Judge Motz: NFIB “puts a new light” on the Commerce Clause

May 17th, 2013

Following the Supreme Court’s opinion in NFIB v. Sebelius, to the surprise of some, the Justices remanded the case of Liberty University v. Geithner. This case, which considered not only the individual mandate, but also the contraceptives mandate, was not definitively resolved by NFIB. Yesterday, the Fourth Circuit heard oral arguments, with the same panel that two years ago dismissed the challenge under the AIA.

According to a report from Politico (I haven’t seen the transcripts), Judge Motz had a very distinct view of the commerce clause following NFIB.

Klein argued that Congress has a long history of regulating employer health plans under the Commerce Clause — and that the employer mandate is no different.

But Motz suggested that last year’s health law ruling in the case brought by 26 states and the National Federation of Independent Business — in which the Supreme Court said the individual mandate is not valid under the Commerce Clause but valid under the taxing power — put new restrictions on the Commerce Clause.

“The Supreme Court opinion puts a new light, it seems to me, on the Commerce Clause,” Motz said. “It sounds like we’re in a new regime [post] NFIB.”

I think Judge Motz’s characterization of our “new regime” after NFIB is accurate.
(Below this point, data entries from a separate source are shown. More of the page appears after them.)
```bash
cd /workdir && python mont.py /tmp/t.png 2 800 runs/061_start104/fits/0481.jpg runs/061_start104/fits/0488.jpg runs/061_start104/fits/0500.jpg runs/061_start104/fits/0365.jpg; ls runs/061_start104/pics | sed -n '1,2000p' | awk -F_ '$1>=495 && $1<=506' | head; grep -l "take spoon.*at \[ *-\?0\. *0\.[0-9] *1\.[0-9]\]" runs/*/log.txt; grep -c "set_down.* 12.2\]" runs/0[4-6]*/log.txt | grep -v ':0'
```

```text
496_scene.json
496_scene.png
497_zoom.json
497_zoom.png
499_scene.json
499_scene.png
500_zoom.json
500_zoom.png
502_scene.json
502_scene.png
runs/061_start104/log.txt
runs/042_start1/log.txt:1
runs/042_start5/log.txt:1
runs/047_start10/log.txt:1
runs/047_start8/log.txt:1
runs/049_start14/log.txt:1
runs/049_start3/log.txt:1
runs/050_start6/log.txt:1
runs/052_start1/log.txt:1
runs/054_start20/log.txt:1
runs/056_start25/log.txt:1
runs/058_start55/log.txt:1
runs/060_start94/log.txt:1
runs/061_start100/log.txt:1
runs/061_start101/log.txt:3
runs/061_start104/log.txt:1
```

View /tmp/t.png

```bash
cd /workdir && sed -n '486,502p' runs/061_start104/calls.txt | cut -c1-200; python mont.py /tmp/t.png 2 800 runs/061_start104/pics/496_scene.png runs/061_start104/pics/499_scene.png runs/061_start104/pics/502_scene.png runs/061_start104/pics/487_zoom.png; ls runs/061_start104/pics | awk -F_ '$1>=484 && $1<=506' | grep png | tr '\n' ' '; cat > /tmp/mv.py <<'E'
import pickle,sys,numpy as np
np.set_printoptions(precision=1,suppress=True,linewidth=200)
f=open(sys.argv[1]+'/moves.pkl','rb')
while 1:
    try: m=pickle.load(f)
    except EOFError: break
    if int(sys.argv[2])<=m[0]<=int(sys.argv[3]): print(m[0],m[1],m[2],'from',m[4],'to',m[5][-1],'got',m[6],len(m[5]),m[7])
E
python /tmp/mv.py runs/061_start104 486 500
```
Her comment is a different way of describing what Larry Solum has referred to as our shifted “constitutional gestalt.” The gestalt is the notion that although NFIB did not repudiate the New Deal settlement, going forward, the scope of the federal government’s authority will be open to constitutional contestation.

I discuss this theme in my book, Unprecedented, and added this great quotation from Judge Motz:

Perhaps more importantly, beyond constitutional doctrine, NFIB v. Sebelius altered our collective consciousness about the relationship between the federal government and individual liberty. By shifting what Prof. Larry Solum has referred to as the “constitutional gestalt,” NFIB has forced us to rethink our assumptions about what we thought was settled law.  In May 2013 during oral arguments over a followup case about the Affordable Care Act, Judge Diana Gribbon Motz observed that NFIB “puts a new light, it seems to me, on the Commerce Clause.” The Fourth Circuit judge, who two years earlier had dismissed a challenge to the ACA under the Anti-Injunction Act without addressing the commerce clause analysis, added, “it sounds like we’re in a new regime [post] NFIB.” Judge Motz is correct. NFIB has forced us to rethink our assumptions about what we thought was settled law.